At the end of the bill in Congress, Mr. Young was in regular contact with Eric Holcomb, governor of Indiana, and Mitch Daniels, then president of Purdue, on the details of the proposal. Mr. Young said Indiana’s manufacturing roots will be its asset, if the state’s factory sector can shift to making advanced chips.
“I realize that Indiana and, more broadly, the heartland stands to benefit disproportionately from the investments we’re going to make,” he said in an interview last month.
Then Mr. Holcomb and Mr. Chambers of a plan for a tech manufacturing park. Within months, they began buying corn and bean farms in Lebanon for what became the LEAP Innovation District.
In May 2022, Mr. Holcomb released LEAP and began installing new water and power lines and a new road there. Mr. Holcomb, Mr. Chambers and Mr. Young also traveled to more than a dozen countries to meet with executives of chip companies such as SK Hynix and TSMC. They offered the LEAP district low rent, tax incentives, access to labs and researchers at Purdue, and training programs at the local Ivy Tech Community College.
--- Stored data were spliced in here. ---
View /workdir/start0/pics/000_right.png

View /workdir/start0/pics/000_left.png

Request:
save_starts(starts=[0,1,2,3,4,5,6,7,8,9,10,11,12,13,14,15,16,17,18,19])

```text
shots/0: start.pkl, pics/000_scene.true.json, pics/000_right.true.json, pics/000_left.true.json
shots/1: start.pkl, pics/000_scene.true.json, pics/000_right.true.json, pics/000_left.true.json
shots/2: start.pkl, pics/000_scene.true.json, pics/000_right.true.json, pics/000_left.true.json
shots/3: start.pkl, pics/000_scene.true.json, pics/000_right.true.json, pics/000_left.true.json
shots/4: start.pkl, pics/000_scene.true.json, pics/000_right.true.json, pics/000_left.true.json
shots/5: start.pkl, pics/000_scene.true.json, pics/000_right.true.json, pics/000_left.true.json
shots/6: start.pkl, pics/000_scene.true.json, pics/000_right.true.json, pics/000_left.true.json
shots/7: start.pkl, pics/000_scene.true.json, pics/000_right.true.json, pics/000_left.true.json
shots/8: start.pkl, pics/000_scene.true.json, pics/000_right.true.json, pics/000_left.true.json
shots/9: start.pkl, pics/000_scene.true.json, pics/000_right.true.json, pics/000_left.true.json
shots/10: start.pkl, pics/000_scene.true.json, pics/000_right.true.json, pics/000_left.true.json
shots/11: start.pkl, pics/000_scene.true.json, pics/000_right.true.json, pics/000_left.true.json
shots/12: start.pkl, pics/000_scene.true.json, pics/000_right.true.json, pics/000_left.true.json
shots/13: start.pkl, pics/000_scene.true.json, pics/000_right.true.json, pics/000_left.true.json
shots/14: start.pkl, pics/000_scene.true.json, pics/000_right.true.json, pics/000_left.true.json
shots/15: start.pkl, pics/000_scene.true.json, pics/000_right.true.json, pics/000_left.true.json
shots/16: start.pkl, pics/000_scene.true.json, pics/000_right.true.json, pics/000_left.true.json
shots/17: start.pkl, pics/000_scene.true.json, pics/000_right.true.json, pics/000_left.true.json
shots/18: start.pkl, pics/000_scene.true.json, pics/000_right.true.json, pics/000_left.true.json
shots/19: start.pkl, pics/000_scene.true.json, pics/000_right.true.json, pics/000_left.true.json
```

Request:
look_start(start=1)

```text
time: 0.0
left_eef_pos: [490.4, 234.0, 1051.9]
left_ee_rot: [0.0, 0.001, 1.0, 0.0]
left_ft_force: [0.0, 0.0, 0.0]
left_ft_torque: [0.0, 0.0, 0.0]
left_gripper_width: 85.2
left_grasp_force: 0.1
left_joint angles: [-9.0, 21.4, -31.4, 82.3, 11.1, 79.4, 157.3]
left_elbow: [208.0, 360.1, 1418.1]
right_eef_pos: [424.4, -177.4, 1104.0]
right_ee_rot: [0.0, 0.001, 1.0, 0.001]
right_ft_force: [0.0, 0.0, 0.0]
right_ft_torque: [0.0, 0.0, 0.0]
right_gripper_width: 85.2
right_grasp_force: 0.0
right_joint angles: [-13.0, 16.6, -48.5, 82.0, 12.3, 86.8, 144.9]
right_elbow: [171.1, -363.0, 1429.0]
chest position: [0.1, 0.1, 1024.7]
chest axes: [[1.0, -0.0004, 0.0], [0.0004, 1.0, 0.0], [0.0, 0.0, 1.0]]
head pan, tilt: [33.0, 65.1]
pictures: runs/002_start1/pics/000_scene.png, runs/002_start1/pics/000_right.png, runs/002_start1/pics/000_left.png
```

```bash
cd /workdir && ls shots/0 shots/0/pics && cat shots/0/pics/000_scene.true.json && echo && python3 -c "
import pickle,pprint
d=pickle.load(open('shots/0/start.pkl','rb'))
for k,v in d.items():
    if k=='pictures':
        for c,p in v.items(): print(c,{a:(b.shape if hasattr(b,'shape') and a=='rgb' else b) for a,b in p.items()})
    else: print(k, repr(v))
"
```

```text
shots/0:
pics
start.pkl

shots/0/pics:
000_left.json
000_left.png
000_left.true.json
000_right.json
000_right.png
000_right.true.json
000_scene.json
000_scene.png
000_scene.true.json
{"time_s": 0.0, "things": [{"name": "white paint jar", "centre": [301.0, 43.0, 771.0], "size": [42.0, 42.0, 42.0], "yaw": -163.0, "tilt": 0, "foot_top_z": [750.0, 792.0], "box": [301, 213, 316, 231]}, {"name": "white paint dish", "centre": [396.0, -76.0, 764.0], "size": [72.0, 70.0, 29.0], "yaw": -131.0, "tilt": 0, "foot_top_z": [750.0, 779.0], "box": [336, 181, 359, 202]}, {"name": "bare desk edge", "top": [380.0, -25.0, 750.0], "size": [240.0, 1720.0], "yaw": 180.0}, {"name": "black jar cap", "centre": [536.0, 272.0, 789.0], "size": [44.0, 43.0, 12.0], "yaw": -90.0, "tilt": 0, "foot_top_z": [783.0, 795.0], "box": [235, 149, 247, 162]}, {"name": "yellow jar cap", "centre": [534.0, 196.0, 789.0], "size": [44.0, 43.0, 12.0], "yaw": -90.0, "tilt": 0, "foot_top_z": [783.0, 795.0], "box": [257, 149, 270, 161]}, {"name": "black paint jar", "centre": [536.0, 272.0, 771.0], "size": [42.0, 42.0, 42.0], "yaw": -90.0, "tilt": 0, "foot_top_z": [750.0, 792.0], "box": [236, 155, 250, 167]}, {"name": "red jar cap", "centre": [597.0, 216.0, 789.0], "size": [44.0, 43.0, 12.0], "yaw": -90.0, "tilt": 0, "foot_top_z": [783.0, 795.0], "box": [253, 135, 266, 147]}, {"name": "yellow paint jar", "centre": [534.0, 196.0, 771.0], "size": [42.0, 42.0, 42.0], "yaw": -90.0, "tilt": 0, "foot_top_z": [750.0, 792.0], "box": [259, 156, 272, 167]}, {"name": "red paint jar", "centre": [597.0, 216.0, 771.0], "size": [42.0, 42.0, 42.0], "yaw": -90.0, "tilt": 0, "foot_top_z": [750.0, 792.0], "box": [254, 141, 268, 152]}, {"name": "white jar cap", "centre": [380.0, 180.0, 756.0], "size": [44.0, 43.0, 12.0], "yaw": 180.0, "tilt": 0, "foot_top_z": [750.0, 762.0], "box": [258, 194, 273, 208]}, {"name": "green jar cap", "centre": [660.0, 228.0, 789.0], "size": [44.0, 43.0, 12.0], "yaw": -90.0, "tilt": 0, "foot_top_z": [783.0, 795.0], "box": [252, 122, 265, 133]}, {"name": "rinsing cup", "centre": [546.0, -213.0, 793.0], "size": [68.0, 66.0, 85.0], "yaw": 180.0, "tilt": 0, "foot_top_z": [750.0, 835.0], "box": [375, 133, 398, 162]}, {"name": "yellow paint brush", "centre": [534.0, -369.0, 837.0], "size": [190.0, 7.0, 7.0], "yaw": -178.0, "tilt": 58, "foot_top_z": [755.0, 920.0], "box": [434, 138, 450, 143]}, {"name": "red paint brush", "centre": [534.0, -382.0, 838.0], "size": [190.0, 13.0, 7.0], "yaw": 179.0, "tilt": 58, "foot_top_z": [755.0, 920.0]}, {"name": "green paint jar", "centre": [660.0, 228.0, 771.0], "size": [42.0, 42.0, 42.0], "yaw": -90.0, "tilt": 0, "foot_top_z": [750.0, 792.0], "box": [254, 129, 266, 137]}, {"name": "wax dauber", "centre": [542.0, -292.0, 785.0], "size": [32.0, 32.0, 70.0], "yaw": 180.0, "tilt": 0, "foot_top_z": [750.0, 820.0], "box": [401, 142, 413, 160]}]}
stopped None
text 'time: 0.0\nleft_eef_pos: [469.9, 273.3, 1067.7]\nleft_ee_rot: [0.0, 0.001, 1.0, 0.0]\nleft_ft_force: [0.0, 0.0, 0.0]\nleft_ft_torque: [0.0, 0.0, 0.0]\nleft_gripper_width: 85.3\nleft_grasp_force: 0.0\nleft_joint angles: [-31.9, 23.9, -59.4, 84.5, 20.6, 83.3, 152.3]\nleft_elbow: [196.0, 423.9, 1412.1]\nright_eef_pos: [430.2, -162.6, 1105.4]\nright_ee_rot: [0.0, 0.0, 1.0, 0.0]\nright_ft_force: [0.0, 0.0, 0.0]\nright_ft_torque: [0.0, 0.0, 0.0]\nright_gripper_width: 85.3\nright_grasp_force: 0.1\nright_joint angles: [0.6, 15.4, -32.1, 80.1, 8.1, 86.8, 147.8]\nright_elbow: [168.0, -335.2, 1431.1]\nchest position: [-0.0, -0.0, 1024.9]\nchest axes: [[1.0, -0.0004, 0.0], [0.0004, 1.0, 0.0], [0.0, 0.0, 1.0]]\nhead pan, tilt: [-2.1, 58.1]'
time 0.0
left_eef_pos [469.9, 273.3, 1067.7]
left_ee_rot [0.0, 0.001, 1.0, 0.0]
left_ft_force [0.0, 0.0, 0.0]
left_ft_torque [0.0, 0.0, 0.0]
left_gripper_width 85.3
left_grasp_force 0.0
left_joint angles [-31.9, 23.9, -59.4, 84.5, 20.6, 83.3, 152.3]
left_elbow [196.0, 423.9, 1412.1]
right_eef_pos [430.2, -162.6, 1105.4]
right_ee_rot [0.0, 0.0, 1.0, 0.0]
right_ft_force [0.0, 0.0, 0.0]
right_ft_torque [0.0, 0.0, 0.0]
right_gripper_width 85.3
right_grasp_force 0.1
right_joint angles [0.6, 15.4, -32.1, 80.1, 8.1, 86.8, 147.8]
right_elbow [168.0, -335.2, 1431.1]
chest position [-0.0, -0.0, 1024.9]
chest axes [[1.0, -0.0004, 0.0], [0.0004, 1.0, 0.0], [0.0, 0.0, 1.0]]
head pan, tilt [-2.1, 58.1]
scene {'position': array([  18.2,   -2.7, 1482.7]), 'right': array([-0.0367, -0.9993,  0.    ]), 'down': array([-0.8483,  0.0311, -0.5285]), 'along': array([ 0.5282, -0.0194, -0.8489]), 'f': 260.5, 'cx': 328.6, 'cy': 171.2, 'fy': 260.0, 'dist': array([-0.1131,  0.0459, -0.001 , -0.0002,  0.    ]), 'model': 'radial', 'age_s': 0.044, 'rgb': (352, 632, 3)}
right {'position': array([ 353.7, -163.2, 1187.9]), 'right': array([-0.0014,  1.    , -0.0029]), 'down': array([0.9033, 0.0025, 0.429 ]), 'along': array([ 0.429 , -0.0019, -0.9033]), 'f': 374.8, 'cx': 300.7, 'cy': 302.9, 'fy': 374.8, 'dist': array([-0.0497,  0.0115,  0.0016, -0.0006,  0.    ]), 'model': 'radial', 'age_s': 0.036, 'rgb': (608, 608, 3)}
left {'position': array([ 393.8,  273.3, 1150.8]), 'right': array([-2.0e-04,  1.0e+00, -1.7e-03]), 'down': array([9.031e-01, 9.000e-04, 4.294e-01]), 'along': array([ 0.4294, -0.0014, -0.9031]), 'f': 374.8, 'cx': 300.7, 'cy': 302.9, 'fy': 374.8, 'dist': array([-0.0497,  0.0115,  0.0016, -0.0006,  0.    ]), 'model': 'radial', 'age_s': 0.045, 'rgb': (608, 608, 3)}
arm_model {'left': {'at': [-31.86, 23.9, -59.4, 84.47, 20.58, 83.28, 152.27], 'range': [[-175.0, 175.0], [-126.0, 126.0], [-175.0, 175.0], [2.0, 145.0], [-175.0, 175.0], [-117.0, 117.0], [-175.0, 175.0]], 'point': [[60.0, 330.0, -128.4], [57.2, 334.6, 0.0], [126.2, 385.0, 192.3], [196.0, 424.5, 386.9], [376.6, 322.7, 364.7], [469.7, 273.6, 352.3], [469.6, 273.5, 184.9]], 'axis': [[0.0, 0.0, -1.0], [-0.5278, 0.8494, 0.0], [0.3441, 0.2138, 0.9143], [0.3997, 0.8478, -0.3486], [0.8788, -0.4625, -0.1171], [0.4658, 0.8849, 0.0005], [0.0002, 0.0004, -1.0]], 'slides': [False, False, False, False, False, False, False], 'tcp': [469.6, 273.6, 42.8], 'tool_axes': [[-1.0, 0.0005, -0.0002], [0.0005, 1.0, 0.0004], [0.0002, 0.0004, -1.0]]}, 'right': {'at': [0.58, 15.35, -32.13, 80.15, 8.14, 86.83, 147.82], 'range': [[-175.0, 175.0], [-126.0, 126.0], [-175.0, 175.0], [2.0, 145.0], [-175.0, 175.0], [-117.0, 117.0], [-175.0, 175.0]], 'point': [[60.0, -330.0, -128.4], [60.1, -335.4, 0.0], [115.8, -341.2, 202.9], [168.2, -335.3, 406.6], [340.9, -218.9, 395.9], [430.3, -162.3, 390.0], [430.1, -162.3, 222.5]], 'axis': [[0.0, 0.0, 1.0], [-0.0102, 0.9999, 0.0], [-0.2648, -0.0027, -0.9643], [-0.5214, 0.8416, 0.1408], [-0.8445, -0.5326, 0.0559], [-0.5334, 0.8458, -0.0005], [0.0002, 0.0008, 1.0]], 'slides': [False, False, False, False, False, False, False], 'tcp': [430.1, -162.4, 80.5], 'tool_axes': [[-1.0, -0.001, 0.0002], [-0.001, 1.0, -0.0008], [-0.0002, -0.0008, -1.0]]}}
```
Some of the work paid off. When Indiana beat out four other states for SkyWater’s $1.8 billion chip facility, the company said it was impressed with the coordination between state leaders and Purdue’s new president, Mung Chiang, who launched the first semiconductor-level program in the country to groom workers for chip makers.
In September, Mr. Chiang invited Ms. Raimondo and Secretary of State Antony J. Blinken to tour Purdue’s clean rooms for chip research and to see plans for a $100 million expansion of semiconductor research and development, including 50 new faculty to work in advanced chip science.
“I think you have all the ingredients,” said Ms. Raimondo in a discussion with Mr. Holcomb and Mr. Chiang during the visit.
Indiana officials are now awaiting word on how much CHIPS Act funding they might get. Some early results from the district’s LEAP initiative offer a mixed picture of where things may be headed.
In May 2022, the park landed its first tenant — Eli Lillythe pharmaceutical company, not a chip maker.